Adnan Rhimi

Personal information
- Full name: Adnan Al-Rhimi
- Nationality: Tunisia
- Born: 9 April 1988 (age 38) Tunis, Tunisia
- Height: 1.85 m (6 ft 1 in)
- Weight: 84 kg (185 lb)

Sport
- Sport: Wrestling
- Event: Freestyle
- Club: BOP Tunis
- Coached by: Nabil Ben Kraiem

Medal record
Men's freestyle wrestling
Representing Tunisia
Pan Arab Games
| Gold medal – first place | 2011 Doha | 84 kg |

= Adnan Rhimi =

Tunisian freestyle wrestler

Adnan Al-Rhimi (عدنان الرحيمي; born April 9, 1988) is an amateur Tunisian freestyle wrestler, who played for the men's light heavyweight category.

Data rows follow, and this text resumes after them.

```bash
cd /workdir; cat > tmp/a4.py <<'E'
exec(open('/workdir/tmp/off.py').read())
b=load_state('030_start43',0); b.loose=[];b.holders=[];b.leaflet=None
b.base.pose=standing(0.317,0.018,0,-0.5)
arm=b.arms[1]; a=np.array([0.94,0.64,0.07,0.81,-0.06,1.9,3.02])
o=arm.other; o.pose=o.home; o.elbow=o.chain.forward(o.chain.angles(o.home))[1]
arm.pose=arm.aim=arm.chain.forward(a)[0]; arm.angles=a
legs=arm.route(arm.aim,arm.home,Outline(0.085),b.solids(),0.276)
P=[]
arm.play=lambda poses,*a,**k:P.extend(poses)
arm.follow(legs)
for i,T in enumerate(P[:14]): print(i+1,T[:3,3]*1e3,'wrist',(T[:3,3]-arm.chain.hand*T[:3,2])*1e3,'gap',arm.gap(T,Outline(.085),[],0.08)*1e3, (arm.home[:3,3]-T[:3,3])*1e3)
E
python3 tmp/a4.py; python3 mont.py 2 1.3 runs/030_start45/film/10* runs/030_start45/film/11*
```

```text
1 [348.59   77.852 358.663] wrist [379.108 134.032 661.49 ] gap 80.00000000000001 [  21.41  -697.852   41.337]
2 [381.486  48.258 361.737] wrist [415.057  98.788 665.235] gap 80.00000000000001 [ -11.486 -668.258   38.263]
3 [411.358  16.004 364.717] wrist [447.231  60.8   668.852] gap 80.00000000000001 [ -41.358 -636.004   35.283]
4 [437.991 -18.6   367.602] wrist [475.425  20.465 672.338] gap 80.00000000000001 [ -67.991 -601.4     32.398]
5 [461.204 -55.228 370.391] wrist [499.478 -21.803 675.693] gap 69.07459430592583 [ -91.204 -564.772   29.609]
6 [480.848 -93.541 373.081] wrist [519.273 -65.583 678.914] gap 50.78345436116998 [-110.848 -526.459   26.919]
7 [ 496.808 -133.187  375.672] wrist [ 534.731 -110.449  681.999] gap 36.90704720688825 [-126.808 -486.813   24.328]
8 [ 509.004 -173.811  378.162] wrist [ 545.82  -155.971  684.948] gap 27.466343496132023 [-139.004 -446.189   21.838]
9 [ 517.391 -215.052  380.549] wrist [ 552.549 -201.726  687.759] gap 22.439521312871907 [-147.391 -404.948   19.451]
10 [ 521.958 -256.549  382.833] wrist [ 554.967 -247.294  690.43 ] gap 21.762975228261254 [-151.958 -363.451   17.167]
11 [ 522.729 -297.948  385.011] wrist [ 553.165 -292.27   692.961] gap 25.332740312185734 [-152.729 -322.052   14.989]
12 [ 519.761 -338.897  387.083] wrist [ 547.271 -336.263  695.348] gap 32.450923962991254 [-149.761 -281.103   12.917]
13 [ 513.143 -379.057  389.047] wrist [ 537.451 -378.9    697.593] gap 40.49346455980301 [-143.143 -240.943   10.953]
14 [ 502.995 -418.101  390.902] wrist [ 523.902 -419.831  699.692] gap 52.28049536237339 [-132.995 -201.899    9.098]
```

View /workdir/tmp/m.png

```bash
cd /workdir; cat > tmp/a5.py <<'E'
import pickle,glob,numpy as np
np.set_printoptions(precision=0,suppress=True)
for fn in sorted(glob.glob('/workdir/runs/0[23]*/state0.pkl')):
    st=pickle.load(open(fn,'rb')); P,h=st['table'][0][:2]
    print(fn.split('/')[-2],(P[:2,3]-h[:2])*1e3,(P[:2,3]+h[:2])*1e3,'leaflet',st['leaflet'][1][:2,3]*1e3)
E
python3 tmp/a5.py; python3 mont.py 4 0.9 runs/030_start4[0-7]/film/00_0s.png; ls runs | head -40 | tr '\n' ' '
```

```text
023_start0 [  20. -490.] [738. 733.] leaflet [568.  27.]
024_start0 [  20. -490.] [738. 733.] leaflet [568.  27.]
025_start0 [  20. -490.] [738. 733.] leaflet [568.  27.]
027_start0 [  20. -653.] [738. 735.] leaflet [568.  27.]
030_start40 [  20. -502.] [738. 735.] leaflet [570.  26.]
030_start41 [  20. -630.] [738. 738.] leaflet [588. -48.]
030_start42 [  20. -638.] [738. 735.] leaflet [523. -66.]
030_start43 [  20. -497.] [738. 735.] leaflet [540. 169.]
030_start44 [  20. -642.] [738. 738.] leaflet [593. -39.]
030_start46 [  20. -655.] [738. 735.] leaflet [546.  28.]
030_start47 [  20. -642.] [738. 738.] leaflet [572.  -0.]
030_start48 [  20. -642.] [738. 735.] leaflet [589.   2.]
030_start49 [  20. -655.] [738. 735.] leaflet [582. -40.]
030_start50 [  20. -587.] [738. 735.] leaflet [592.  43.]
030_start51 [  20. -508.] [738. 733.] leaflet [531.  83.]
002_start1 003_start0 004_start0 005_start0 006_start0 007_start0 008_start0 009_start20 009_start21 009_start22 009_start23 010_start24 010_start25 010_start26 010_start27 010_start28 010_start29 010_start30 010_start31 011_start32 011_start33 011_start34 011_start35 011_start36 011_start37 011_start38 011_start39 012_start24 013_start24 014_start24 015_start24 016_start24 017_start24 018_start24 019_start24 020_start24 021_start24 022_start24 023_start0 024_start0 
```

He won a gold medal for his division at the 2011 Pan Arab Games in Doha, Qatar, defeating Egypt's Ahmed Aboumansour.

Rhimi represented Tunisia at the 2008 Summer Olympics in Beijing, where he competed for the men's 84 kg class. He received a bye for the preliminary round of sixteen, before losing out to Armenia's Harutyun Yenokyan, who was able to score fourteen points in two straight periods, leaving Rhimi with a single point.